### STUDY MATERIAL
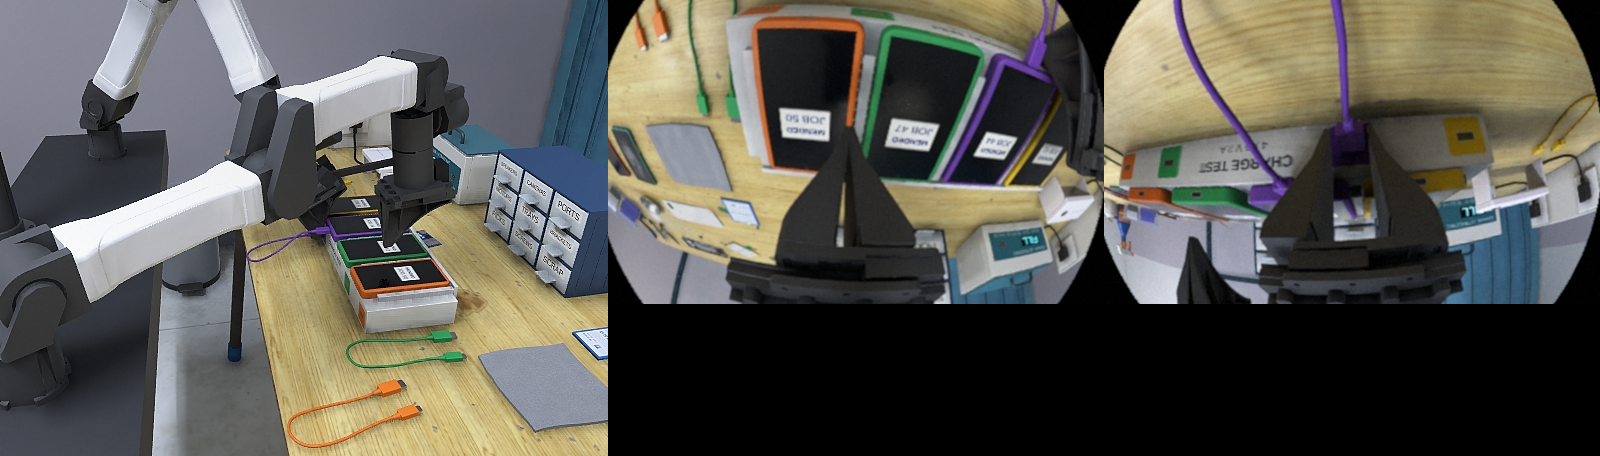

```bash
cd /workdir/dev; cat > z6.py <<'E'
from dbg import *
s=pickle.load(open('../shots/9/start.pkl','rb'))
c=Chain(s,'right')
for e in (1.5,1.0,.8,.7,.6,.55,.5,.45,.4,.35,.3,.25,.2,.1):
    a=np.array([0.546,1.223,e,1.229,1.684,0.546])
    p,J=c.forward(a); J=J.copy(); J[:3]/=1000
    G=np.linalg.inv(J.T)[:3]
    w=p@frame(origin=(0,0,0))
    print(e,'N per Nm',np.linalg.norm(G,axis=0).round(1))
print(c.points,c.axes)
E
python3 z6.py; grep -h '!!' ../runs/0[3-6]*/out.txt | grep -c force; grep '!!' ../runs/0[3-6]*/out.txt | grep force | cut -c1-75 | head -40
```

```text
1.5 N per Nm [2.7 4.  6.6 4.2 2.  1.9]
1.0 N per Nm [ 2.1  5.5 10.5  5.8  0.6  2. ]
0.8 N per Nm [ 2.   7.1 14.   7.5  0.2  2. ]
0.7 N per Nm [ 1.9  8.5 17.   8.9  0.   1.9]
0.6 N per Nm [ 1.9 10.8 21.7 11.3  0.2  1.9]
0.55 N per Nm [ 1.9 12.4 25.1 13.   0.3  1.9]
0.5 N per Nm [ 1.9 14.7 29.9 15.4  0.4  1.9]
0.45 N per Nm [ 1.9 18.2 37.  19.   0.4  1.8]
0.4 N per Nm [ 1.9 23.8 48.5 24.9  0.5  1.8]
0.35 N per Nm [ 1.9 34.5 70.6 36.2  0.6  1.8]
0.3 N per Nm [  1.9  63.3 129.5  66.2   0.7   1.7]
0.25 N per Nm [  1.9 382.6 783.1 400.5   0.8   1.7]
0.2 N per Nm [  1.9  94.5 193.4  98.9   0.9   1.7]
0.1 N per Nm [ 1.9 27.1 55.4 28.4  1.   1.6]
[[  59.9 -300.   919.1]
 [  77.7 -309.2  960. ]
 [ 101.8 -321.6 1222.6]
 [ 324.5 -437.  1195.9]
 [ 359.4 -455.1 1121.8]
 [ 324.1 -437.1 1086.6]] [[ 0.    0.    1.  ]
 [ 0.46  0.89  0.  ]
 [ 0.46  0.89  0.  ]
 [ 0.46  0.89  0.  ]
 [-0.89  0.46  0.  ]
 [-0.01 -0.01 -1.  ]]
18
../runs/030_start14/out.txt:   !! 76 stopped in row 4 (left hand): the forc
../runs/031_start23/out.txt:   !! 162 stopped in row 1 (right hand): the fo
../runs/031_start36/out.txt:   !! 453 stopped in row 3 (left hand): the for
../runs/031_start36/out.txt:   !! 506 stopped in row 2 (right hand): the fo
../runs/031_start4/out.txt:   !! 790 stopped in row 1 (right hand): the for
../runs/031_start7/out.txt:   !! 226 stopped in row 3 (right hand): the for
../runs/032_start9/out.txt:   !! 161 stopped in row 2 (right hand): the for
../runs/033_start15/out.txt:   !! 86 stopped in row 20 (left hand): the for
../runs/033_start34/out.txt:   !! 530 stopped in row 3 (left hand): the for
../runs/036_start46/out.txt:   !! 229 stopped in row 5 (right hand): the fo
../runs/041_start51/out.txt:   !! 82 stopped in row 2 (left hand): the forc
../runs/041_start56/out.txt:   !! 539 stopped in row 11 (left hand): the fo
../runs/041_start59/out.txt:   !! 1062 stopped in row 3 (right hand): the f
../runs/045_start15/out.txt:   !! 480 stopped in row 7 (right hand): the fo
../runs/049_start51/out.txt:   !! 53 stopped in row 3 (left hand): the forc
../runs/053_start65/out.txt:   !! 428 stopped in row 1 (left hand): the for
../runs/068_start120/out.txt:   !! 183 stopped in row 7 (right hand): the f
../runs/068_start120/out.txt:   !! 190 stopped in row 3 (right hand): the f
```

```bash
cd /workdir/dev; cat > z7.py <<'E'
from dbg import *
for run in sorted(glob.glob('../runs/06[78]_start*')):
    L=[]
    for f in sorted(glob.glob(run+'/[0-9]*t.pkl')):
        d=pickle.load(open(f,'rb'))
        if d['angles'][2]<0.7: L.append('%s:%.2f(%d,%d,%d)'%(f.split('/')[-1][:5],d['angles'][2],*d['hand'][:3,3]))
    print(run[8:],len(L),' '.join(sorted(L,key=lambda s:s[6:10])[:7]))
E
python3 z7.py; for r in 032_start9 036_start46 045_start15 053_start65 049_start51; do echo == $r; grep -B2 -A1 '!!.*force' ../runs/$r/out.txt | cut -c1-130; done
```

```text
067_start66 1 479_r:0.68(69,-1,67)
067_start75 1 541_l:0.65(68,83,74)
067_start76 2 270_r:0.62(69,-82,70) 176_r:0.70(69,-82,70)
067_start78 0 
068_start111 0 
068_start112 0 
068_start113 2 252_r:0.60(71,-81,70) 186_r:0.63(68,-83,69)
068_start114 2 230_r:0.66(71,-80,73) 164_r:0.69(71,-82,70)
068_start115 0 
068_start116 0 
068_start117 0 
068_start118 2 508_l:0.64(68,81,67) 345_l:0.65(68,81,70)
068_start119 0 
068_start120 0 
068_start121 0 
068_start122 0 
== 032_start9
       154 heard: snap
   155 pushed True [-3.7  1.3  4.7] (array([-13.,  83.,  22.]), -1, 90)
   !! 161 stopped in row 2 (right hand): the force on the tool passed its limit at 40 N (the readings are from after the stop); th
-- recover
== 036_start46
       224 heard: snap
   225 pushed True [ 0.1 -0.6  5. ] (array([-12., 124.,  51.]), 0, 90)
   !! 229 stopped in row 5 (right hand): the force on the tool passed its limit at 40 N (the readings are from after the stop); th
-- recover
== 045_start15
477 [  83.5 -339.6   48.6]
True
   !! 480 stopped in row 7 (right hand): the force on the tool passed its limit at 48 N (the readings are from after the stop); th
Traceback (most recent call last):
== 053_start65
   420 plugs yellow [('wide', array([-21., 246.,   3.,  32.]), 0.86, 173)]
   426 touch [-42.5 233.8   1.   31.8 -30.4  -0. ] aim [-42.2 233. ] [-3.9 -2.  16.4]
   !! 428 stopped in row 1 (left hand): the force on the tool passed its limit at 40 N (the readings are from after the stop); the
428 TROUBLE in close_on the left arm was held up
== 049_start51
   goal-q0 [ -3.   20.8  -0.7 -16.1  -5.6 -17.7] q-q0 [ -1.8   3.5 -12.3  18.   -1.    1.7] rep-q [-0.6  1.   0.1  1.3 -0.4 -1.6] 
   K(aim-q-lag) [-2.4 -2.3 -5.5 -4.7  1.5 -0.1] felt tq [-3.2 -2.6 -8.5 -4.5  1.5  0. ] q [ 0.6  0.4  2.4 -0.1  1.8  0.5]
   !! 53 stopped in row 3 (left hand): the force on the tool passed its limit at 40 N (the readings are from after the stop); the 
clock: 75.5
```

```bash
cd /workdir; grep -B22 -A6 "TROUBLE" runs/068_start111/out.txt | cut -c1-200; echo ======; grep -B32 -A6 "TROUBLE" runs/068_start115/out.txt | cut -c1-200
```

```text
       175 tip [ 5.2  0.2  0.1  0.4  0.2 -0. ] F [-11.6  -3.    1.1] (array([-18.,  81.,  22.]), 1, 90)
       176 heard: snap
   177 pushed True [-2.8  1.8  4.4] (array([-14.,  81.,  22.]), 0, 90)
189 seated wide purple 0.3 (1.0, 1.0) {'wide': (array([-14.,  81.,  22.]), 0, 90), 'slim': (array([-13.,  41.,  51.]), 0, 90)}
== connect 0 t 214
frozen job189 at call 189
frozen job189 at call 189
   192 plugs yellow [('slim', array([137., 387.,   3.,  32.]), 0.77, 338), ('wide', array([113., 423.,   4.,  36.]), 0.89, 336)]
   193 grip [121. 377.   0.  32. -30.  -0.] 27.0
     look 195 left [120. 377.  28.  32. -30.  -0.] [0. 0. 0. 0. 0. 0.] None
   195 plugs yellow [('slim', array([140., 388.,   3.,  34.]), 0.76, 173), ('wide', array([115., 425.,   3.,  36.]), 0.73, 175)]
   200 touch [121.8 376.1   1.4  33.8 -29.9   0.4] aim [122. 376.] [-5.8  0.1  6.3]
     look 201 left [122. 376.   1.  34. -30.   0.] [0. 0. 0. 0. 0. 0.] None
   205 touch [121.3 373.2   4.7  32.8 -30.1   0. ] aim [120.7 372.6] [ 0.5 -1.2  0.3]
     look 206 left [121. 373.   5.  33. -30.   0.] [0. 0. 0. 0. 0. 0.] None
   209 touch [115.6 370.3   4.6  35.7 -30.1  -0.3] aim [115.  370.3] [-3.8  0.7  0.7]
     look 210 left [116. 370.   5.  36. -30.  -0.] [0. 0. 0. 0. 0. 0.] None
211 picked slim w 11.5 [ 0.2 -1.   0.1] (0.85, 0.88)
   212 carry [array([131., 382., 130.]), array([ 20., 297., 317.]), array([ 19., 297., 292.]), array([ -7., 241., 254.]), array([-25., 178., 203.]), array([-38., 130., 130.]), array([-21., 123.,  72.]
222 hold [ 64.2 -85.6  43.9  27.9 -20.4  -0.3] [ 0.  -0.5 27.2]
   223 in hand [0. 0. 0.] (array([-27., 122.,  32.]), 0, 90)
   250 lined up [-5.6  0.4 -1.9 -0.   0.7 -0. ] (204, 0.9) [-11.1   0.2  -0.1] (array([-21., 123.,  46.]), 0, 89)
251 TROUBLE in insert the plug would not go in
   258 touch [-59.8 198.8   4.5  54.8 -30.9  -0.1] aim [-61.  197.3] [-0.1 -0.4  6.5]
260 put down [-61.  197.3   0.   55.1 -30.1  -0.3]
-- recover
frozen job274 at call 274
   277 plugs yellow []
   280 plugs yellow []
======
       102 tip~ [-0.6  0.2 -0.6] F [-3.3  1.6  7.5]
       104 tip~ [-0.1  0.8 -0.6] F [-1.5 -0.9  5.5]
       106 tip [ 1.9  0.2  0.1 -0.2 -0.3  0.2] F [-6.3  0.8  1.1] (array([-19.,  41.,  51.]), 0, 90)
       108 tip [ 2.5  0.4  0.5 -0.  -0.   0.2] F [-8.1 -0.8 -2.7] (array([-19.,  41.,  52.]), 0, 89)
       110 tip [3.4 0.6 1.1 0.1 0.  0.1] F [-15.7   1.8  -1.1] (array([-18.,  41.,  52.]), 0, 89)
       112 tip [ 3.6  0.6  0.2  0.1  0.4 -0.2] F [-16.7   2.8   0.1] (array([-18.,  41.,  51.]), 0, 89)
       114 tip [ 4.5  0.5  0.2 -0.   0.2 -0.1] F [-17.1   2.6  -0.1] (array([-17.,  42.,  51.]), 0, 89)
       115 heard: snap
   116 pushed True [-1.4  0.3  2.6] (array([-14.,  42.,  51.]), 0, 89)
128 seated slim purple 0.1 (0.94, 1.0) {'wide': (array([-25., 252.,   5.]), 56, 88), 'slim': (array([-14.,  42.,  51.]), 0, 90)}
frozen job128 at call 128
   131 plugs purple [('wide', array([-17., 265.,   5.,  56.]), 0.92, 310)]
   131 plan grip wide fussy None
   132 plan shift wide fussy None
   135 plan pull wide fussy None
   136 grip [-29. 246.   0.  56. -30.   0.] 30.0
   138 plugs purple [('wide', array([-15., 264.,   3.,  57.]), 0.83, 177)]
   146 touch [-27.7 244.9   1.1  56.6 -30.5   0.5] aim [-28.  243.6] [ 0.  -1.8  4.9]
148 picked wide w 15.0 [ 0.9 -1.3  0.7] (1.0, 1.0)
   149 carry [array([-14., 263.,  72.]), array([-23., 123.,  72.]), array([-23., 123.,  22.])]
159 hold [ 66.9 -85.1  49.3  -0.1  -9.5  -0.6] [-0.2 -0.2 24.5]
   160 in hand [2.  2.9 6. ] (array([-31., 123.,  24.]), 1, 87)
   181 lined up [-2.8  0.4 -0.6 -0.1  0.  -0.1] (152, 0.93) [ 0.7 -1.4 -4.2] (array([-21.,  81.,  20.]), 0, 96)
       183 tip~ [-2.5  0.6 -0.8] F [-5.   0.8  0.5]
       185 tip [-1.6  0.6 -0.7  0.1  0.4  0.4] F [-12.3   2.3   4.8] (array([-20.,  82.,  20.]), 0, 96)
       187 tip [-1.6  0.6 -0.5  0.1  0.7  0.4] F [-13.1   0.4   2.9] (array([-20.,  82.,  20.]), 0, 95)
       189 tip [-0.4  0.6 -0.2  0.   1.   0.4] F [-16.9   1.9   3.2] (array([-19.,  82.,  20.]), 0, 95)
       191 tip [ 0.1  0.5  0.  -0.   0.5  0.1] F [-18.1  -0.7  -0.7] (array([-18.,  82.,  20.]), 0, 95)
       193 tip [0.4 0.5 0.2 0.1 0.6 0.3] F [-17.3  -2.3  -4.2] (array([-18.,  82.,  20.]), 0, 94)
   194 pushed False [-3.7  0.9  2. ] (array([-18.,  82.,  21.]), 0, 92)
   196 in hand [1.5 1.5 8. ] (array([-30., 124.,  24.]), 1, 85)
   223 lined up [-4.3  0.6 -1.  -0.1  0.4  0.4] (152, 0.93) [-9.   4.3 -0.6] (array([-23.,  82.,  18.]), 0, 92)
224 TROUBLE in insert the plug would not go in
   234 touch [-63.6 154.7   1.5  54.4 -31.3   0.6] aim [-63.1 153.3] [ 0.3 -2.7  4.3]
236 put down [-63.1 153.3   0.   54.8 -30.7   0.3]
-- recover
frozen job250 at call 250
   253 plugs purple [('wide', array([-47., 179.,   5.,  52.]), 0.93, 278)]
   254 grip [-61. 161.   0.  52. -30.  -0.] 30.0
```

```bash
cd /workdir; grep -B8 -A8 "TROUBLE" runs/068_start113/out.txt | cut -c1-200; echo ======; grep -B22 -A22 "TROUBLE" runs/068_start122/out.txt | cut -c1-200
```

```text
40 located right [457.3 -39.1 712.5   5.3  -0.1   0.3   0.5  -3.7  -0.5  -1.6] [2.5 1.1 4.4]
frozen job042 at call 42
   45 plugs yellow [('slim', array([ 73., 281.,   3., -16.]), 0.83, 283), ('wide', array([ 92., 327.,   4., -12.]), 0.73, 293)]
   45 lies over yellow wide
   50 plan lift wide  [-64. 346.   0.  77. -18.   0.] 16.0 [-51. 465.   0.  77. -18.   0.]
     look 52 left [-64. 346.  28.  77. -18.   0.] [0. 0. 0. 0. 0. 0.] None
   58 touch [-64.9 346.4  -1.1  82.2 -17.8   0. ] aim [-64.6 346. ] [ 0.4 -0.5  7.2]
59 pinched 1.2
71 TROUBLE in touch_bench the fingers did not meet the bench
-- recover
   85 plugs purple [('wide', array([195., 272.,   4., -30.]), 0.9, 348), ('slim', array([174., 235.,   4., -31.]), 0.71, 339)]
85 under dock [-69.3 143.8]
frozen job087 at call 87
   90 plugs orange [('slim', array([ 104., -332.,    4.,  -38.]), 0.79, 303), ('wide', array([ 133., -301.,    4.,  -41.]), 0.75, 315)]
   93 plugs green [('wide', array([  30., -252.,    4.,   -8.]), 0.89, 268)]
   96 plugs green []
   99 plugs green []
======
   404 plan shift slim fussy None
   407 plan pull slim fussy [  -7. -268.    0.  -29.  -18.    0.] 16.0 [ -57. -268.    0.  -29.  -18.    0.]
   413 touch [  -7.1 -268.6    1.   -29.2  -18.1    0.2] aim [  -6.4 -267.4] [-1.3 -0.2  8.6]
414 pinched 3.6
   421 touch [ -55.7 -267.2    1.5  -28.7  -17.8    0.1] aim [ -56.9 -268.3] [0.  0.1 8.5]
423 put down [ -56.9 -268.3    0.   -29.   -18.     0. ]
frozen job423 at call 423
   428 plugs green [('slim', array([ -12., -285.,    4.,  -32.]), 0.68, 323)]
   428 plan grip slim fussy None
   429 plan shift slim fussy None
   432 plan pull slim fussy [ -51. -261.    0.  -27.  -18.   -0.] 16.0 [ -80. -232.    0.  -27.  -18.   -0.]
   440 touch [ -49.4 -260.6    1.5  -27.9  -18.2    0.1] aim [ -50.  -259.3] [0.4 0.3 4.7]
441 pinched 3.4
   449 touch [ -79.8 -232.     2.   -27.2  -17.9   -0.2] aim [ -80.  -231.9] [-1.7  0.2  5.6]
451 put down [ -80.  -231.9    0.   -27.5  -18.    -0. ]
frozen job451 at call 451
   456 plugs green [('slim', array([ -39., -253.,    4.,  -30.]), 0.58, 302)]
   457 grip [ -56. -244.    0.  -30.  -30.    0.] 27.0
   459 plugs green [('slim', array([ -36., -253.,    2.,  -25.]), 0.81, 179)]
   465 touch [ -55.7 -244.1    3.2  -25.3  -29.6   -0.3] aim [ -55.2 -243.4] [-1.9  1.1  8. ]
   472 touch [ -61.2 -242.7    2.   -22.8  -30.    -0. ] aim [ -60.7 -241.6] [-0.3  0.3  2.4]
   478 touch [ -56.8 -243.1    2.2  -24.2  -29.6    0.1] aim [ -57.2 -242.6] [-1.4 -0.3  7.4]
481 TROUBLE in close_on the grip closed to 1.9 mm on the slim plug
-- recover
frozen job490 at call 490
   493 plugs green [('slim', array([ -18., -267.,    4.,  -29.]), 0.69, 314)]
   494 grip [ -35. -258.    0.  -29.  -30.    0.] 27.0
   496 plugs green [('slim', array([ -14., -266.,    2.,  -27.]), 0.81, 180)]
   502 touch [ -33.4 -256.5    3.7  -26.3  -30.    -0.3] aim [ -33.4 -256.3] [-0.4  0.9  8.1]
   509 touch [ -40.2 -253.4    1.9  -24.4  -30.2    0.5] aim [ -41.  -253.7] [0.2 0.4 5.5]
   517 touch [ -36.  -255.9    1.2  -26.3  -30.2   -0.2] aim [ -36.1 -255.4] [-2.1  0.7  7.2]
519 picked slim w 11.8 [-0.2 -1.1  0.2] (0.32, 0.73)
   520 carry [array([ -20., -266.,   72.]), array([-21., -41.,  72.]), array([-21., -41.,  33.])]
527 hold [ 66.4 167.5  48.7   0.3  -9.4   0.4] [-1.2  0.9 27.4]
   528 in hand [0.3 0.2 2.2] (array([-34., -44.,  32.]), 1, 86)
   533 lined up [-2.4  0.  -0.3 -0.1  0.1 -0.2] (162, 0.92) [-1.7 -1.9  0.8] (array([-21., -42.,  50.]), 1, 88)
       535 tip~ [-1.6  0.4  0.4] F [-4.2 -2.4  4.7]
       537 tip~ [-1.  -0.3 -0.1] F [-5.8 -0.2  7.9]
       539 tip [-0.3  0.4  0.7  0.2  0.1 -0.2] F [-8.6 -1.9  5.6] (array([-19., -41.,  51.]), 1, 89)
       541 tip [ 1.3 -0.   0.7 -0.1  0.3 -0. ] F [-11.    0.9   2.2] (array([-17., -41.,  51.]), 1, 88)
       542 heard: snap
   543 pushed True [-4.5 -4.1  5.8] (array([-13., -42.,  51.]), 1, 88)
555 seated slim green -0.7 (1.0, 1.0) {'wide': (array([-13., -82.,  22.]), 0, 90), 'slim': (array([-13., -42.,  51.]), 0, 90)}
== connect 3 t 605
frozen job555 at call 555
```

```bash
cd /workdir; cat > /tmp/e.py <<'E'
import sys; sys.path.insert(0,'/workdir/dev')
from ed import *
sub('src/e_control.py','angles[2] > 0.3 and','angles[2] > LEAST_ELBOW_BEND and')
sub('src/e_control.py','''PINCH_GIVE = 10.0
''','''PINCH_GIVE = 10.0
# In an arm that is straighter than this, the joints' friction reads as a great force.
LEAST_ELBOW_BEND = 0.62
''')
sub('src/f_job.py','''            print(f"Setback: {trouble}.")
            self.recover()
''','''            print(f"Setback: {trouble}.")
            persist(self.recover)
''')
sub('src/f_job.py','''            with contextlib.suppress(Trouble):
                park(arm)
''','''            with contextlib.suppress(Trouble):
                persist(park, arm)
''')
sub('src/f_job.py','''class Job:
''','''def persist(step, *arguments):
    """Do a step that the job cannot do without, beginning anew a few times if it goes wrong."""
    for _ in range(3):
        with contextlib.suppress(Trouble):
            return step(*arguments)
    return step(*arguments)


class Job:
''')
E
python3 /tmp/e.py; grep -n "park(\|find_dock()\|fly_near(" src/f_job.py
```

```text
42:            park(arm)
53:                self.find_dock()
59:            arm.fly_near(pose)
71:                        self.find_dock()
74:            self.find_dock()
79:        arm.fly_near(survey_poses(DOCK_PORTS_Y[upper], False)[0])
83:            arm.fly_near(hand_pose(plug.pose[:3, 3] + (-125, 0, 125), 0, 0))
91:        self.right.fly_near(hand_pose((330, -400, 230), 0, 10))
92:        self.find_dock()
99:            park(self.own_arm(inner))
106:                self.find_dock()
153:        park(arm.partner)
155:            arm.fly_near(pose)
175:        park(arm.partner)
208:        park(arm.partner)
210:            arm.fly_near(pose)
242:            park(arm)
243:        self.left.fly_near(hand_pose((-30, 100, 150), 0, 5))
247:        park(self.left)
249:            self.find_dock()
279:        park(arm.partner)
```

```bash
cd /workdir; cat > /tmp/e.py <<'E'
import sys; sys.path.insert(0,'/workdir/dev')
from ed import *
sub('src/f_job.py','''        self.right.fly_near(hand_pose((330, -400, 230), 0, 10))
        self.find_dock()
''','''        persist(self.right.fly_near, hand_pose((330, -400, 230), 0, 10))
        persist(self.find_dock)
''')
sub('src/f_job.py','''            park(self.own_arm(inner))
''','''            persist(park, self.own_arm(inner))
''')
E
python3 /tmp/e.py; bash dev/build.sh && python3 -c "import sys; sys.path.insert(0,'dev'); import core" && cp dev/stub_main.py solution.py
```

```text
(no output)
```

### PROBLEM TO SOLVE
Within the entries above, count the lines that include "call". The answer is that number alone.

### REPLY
12